Why EventBridge + Step Functions, Not Just Lambda
Lambda is great for single, focused operations. Receive an event, do work, done.
Step Functions is for orchestration. When your workflow has:
- Multiple steps that must run in sequence
- Conditional branching (process order differently based on amount or type)
- Retries with exponential backoff
- Failure paths and compensating transactions (refund if shipping fails)
- Long-running operations that might take hours
- Human approval gates
- Parallel operations that converge later
…then chaining Lambda functions becomes a liability.

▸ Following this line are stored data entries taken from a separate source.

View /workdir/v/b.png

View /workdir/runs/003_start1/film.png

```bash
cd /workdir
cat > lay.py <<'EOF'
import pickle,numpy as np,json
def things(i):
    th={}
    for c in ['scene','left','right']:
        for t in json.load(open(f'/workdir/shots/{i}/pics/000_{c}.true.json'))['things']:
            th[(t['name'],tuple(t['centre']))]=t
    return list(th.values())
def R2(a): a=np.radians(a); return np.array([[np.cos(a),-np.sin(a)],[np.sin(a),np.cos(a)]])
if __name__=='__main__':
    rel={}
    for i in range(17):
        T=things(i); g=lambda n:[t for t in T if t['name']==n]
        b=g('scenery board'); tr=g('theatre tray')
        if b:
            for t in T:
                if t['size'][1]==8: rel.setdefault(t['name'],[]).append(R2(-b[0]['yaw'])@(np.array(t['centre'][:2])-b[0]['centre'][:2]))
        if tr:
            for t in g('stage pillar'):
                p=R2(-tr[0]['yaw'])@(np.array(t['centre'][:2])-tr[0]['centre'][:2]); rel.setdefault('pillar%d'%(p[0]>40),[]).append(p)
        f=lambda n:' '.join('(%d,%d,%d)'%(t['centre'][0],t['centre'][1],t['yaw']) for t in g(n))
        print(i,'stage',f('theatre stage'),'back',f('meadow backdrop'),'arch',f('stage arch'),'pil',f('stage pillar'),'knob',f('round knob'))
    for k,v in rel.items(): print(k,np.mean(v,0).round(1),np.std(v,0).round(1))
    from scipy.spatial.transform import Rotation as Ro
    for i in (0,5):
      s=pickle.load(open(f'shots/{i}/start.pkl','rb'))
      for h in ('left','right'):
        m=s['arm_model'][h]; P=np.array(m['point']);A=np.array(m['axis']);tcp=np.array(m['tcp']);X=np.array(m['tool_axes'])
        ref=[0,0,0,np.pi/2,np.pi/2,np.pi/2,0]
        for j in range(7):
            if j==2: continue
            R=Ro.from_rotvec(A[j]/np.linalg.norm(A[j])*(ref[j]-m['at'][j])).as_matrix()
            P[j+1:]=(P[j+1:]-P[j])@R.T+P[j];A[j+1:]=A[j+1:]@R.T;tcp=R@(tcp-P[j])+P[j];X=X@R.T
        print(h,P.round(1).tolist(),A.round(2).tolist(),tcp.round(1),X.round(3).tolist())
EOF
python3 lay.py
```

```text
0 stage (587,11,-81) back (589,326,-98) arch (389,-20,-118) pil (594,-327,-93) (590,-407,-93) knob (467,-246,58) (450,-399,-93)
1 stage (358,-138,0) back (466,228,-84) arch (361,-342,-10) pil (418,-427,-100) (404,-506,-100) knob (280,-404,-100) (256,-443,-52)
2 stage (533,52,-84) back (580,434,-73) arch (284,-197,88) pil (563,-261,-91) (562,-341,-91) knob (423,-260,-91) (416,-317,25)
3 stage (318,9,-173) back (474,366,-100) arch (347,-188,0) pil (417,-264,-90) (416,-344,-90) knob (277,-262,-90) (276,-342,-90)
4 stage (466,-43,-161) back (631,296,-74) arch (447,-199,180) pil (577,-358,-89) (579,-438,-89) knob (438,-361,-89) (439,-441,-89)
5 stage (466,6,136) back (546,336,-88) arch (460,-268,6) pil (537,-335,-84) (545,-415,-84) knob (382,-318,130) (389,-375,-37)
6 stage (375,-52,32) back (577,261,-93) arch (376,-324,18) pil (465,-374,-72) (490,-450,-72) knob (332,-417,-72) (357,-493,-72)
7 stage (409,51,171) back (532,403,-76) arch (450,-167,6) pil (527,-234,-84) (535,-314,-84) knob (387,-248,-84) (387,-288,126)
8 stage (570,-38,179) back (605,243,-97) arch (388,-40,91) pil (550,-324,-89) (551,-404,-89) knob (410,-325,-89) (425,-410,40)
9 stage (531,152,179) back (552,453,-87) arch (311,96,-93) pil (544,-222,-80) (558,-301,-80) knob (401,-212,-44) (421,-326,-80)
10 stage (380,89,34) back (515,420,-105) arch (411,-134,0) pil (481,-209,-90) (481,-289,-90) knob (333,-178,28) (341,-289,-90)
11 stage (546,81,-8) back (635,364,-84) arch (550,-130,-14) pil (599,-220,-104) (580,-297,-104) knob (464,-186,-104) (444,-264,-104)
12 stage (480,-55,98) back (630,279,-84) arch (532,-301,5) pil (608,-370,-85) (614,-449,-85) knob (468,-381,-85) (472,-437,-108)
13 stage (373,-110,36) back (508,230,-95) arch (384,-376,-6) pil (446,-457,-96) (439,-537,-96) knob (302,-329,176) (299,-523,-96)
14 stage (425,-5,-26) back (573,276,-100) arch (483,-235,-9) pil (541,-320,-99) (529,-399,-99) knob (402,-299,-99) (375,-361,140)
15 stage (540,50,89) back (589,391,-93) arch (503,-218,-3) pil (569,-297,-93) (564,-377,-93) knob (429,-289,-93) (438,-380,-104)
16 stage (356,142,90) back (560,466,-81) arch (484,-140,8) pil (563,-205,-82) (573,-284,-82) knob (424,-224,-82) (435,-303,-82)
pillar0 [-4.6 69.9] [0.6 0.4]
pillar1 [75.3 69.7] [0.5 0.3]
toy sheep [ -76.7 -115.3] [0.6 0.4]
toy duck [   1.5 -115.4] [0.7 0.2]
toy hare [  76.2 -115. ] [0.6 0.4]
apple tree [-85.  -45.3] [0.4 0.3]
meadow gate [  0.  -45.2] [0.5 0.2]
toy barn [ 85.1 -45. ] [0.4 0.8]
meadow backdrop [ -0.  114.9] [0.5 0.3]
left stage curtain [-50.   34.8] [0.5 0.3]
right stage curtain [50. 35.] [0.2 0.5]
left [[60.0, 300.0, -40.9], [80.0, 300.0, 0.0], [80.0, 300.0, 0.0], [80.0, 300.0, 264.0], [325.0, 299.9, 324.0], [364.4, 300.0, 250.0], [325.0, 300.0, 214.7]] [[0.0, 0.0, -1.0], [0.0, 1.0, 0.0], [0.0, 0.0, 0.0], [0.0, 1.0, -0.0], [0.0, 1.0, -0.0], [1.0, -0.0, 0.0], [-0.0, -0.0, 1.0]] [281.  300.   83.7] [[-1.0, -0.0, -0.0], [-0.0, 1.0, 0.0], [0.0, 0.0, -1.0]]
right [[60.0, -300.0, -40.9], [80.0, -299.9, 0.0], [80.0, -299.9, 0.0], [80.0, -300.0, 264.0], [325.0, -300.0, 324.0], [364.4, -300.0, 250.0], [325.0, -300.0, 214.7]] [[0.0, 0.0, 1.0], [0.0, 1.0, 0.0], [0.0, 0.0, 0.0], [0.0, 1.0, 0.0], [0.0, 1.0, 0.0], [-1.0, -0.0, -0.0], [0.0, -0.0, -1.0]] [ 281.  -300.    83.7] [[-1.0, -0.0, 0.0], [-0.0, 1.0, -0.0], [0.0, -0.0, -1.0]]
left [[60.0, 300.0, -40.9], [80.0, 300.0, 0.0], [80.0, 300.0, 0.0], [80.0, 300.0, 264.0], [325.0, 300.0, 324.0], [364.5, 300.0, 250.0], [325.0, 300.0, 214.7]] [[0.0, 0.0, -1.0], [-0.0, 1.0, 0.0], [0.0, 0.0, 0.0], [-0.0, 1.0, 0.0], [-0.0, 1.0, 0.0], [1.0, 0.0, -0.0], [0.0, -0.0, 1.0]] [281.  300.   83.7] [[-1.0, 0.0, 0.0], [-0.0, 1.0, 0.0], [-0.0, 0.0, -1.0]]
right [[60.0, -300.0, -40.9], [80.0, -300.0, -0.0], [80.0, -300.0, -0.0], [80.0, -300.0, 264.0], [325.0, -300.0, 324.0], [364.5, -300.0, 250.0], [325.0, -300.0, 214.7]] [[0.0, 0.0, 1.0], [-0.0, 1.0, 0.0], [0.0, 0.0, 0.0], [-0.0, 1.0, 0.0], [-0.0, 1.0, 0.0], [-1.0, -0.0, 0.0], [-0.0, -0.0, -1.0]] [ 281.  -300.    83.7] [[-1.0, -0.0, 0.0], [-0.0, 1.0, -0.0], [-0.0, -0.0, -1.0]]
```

Lambda chaining looks simple until it isn’t. Lambda A calls Lambda B calls Lambda C — each one needs its own timeout logic, retry code, and undo path. Lambda A has to know that if Lambda B times out, it should retry. And if Lambda C fails after Lambda B succeeded, Lambda A needs to roll back. That distributed transaction logic ends up scattered across a dozen functions. When something breaks at 3 AM, you’re correlating five CloudWatch log streams in different tabs trying to figure out which step died and why.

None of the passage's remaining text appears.